First, there was the vote of no confidence against Vargas by the Association of Supervisors and Administrators, the union that represents school administrators.

That was followed by a disturbing incident involving a mysterious envelope and school board president Van White. The envelope, which contained personal information about White's legal and financial affairs, was sent to the Democrat and Chronicle in a clumsy attempt to discredit White. Though Patricia Malgieri, Vargas’s chief of staff, says that neither she nor her husband know anything about the envelope, her husband’s name was used to log-in and access the records on the Monroe County clerk’s website. The information was on the documents sent to the D&C. 

And earlier this week, the state Education Department released a terrible assessment of the district’s career and technical education programs, which are housed mostly on the Edison campus. The department said that many of the programs have low participation and fail to prepare students for real careers.

Taken together, the incidents reinforce concerns about the management of city schools. But things got even worse: fights broke out on the Frederick Douglass campus on Tuesday. The facility houses Northeast and Northwest College Preparatory high schools.

Multiple fights occurred inside and outside the school building, police say, involving as many as 50 student. Rochester police officers had to use pepper spray to quell the violence. A student’s account of the fights is stunning: students out of control, standing on tables, fights breaking out everywhere, and adults too overwhelmed to stop it.

It’s not clear what started the fights, though there were reports that gang-related rivalry may have played a role.
School officials can conduct varying degrees of damage control on all of the other issues, except this one.
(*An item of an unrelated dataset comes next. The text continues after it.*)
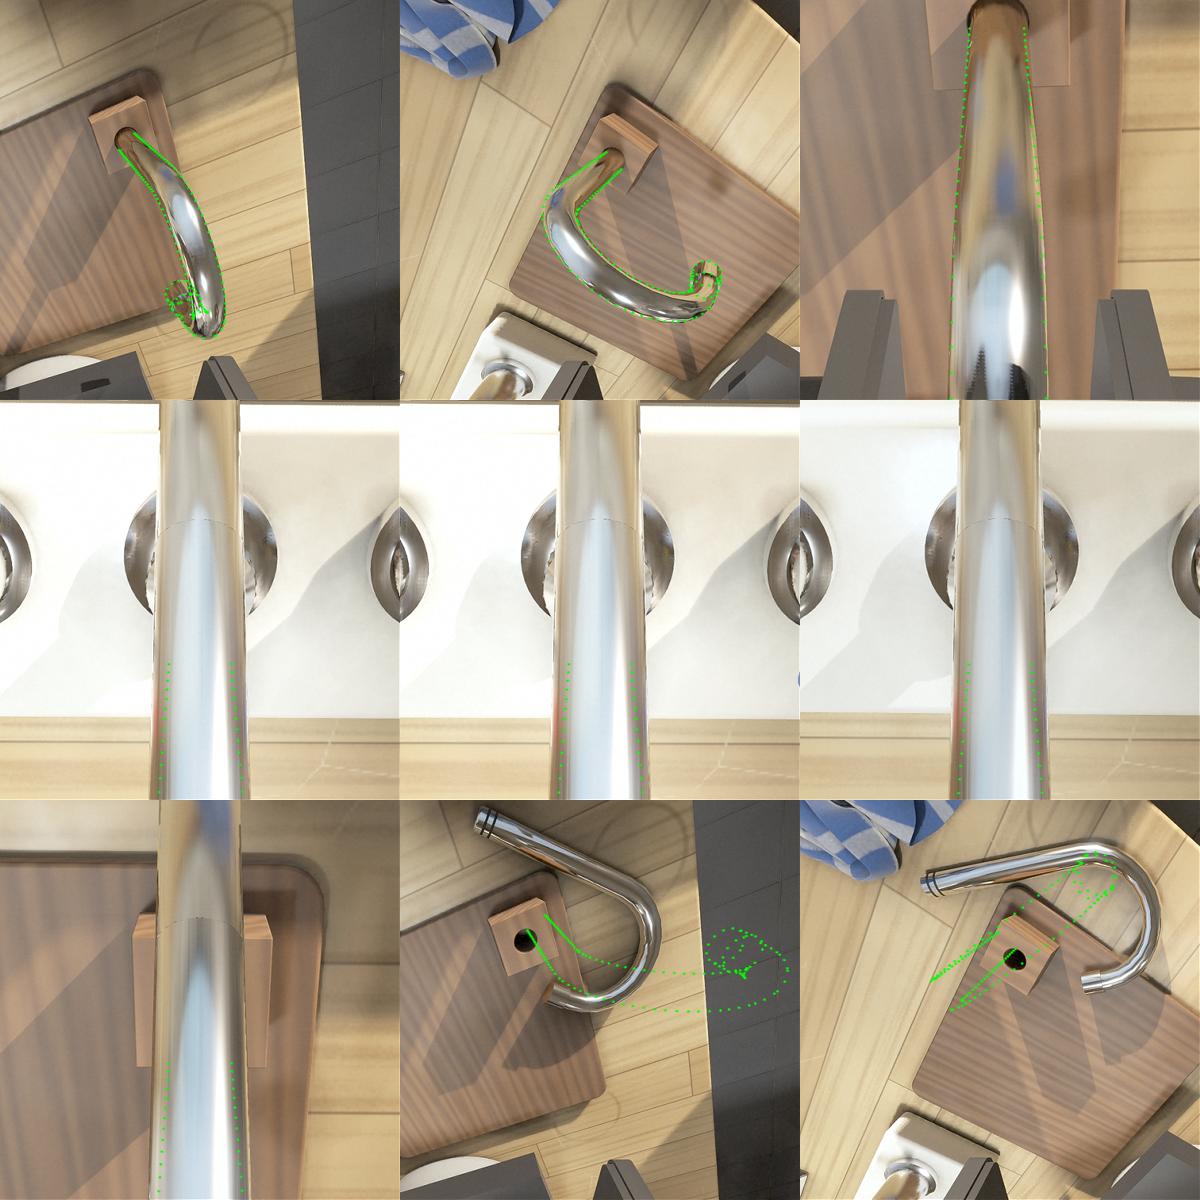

Of all the problems that Vargas and city school officials face, outbreaks of violence have to be taken the most seriously. The fights on the Douglass campus are not an isolated incident. Despite all the efforts under way and the millions of dollars being spent to try and turn around Rochester’s failing school system, nothing does more to undermine those efforts than the perception that city schools aren’t safe.

It’s a parent’s worst nightmare. If they have any doubts about whether they should remove their kids from city schools, events like this will erase them.